IMM: Obviously, we can't expect CAD systems to change overnight in these areas. So what can designers do to correct the errors before they become obstacles in the manufacturing process?
Izurieta: Regardless of the reasons why they exist, the fact remains that if model quality problems aren't effectively resolved, downstream processes simply can't work. The solution is to implement a model quality program, which allows designers to better identify and resolve the source of these problems through a combination of improved modeling techniques, better software bug reports, and real-world user requirements for current research in this field.

 

If model quality problems aren't effectively resolved, downstream processes simply can't work.

Likewise, the downstream software user should implement such a program as well. This allows the recipient of a CAD file to quickly analyze the model and locate problem areas before production begins. The file can then be returned to the designer with errors highlighted for quick turnaround.

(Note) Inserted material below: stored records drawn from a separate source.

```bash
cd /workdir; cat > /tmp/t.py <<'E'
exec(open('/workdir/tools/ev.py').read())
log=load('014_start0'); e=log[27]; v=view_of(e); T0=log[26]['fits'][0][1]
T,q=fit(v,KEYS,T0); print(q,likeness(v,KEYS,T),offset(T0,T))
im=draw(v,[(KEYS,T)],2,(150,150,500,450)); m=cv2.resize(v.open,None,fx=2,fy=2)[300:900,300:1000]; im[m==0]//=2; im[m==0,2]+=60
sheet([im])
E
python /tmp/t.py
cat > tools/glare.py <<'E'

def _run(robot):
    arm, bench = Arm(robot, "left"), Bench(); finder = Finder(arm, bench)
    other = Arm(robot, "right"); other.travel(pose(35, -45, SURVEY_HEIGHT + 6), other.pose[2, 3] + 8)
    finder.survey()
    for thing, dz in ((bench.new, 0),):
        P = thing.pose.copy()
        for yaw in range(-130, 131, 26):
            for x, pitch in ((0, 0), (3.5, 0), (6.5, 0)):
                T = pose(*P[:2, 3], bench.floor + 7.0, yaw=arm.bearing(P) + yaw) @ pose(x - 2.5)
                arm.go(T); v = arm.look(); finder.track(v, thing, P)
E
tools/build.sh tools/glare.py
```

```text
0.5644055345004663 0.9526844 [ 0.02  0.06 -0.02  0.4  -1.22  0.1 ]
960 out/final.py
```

The downstream user may choose to make the modifications depending on the severity of the errors.
IMM: What tools are available for those interested in starting a model quality program?
Izurieta: Currently, there are several model quality software packages that allow integrity to be easily analyzed and verified during construction, eliminating the need to rework or rebuild a model further down the road. Some packages, such as our CAD/ IQ, also let users present their CAD system provider with detailed reports pertaining to bugs in their software. Once identified, many of these problems can be resolved by the designer in the early stages of development at a point where changes can be incorporated quickly and at less cost with full knowledge of the part's design intent.

Other problems, such as software bugs or translation errors, will require longer-term efforts by CAD/ CAM/CAE vendors and researchers. But while these bugs or errors were communicated through user phone calls and hotline reports in the past, a comprehensive model quality control program can provide more detailed and valuable insight into identifying these problems.

It is important that these tools do more than just check models against "rules." They should provide the CAD user with the power and flexibility to analyze the model for conformance to a wide variety of applications and specific CAD/CAM/CAE system requirements. This lets the designer anticipate system restrictions and ensure that models created will flow seamlessly into all downstream applications. In short, this allows unrestricted interoperability to be designed into the model.

Implementing a model quality testing program can yield breakthrough levels of improvement. Validating CAD files prior to release significantly reduces model rework time. ITI estimates that model rework time can be cut by 50 percent in downstream FEA, product data exchange, and NC applications. That number jumps to savings of up to 80 percent for rapid prototyping.